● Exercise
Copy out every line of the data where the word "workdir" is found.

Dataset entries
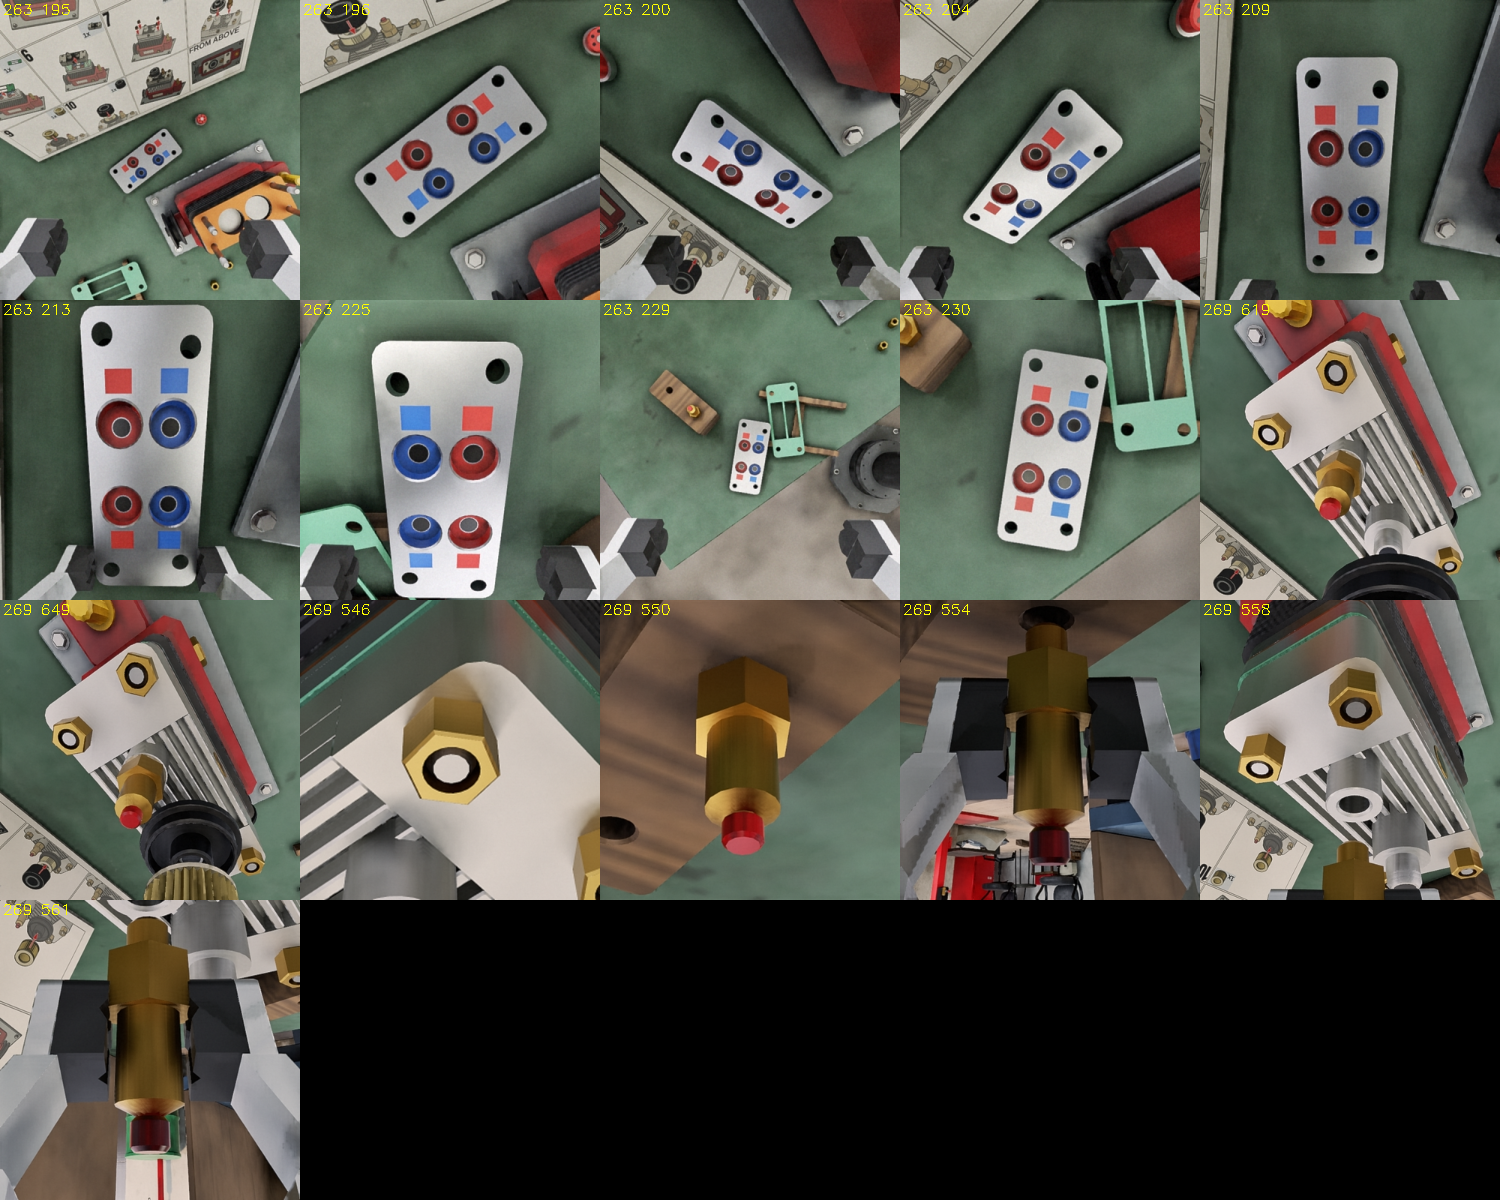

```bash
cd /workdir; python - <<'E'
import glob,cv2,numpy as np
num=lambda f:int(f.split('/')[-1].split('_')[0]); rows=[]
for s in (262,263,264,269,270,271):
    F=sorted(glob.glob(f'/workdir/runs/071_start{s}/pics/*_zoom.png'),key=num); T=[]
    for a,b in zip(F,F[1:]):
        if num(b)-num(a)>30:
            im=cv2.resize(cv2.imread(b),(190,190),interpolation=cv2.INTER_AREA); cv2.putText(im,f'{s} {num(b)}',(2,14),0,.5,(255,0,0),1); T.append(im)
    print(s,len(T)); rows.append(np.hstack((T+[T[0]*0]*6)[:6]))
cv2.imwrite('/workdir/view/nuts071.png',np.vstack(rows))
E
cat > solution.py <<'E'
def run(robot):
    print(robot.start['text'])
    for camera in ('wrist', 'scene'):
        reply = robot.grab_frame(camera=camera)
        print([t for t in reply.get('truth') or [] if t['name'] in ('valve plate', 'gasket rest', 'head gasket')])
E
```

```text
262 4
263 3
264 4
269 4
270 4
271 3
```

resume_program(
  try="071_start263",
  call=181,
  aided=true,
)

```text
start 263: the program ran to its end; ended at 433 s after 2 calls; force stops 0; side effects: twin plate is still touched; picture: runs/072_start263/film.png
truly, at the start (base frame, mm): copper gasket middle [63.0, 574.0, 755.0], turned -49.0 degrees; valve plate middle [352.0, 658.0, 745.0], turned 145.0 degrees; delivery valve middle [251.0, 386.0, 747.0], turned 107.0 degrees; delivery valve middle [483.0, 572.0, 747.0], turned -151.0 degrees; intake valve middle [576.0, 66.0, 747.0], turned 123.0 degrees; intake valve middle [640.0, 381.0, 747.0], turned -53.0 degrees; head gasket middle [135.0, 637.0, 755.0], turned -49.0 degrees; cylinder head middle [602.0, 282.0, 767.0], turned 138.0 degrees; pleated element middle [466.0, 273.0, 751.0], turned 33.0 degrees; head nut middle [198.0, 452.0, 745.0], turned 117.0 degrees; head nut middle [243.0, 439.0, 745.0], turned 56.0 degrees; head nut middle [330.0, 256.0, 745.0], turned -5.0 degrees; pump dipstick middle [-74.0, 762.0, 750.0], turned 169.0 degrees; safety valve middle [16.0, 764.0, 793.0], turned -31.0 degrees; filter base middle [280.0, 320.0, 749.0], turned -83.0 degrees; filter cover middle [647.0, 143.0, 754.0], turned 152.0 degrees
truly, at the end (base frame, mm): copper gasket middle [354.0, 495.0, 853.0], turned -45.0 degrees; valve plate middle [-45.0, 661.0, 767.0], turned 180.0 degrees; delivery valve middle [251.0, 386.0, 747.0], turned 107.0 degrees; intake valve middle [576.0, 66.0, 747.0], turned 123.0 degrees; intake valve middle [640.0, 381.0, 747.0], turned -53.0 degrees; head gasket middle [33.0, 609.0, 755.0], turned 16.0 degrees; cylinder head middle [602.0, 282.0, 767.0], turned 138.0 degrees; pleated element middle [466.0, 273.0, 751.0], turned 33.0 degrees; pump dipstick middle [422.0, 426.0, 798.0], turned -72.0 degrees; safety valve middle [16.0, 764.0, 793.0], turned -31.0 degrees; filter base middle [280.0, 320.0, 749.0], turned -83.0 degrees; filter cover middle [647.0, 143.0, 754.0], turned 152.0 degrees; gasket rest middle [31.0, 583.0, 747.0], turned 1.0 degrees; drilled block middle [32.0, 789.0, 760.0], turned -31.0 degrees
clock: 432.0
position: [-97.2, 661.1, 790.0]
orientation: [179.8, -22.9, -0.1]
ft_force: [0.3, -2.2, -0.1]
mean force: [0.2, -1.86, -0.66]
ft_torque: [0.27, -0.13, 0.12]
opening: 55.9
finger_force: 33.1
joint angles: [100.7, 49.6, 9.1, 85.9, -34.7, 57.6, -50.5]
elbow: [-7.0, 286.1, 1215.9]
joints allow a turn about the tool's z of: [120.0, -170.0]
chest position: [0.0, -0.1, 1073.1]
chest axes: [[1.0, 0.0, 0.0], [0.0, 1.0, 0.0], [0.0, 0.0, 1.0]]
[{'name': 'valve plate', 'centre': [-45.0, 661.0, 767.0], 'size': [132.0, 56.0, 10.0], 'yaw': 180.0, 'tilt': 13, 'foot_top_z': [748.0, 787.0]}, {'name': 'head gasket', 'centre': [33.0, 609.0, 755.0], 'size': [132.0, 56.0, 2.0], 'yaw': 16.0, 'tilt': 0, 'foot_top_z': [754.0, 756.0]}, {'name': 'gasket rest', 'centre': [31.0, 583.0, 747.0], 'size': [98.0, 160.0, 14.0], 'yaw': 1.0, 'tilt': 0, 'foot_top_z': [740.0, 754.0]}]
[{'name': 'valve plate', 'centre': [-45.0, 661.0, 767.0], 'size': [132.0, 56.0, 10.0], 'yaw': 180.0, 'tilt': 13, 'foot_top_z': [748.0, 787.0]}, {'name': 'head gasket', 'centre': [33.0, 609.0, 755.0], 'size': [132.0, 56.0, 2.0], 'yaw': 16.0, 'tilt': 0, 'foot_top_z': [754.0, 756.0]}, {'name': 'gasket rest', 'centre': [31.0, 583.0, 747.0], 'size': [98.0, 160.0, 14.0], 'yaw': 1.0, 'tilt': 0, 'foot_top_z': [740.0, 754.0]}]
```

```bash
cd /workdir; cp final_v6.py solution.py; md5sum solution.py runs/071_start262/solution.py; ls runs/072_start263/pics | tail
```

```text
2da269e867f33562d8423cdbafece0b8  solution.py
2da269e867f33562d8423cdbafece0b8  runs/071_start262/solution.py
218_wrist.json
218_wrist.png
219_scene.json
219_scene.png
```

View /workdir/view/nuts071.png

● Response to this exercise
cd /workdir; python - <<'E'
    F=sorted(glob.glob(f'/workdir/runs/071_start{s}/pics/*_zoom.png'),key=num); T=[]
cv2.imwrite('/workdir/view/nuts071.png',np.vstack(rows))
cd /workdir; cp final_v6.py solution.py; md5sum solution.py runs/071_start262/solution.py; ls runs/072_start263/pics | tail
View /workdir/view/nuts071.png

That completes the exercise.